Bird on Sunday (okay, Monday) June 29th, 2020
So it has been a couple weeks as usual since my last missive and, man, shit just keeps getting crazier in the United States, doesn’t it? I mean, yesterday, in the space of one day, A) it was reported that Donald Trump knew about a Russian bounty on the heads of American troops in Afghanistan and did nothing about it, B) also reported that he purposefully and knowingly allowed flawed Covid-19 antibody tests to circulate which led to inaccurate data about how quickly the virus spread, and C) also he retweeted a video of somebody shouting “white power” because he’s a huge racist asshole. In one day, all of that!
IT’S BEEN A WHILE SINCE WE TALKED ABOUT BAD CLIMATE CHANGE NEWS
But anyway, let’s talk about all the bad climate news of the past couple weeks.
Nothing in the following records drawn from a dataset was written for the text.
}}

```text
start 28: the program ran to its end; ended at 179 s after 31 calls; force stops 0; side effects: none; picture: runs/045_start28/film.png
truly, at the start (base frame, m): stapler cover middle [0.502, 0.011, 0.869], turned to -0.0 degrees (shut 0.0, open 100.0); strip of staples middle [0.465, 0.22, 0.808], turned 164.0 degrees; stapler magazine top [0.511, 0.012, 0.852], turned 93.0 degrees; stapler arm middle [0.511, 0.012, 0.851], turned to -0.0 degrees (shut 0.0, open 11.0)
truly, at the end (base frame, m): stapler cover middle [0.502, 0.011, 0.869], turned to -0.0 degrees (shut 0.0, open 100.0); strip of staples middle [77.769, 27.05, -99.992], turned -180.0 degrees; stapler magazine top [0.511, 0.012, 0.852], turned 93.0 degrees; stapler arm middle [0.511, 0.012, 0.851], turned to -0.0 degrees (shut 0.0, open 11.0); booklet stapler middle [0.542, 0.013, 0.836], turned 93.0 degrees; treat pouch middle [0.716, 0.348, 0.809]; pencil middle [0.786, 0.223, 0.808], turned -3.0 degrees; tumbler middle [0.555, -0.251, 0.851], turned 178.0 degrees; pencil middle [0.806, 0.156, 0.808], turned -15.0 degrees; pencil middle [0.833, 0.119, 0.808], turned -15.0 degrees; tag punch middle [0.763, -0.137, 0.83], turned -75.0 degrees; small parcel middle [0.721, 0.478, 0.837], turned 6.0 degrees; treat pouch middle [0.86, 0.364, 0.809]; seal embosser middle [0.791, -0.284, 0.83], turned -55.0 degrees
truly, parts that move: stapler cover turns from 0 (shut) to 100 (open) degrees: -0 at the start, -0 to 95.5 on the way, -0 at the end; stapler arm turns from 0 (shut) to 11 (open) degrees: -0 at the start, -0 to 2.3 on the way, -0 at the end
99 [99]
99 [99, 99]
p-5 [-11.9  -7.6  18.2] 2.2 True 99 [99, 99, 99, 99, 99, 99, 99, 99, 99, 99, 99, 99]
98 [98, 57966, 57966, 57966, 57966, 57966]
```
You remember climate change, right? The giant crisis that makes the coronavirus look like mild headache in comparison, and which will require a much more comprehensive, global effort and sacrifice to combat enough to ensure the survival of the human species? That climate change? Yeah, things are bad on that front.
Most notable right now is the problems in Arctic regions around the world, which are setting record temperature highs. In May, surface temperatures in Siberia were ten degrees Celsius above average, which is a mammoth increase; one town, which normally has a temperature of around zero degrees this time of year, recorded a temperature of 25 degrees Celsius. All of these are of course chartbreaking records that would be extremely unlikely to happen (in the mathematical sense) were climate change not involved. And it’s not just Siberia, either; most of the Canadian Arctic spent the month recording temperatures in between ten and fifteen defrees above the normal average.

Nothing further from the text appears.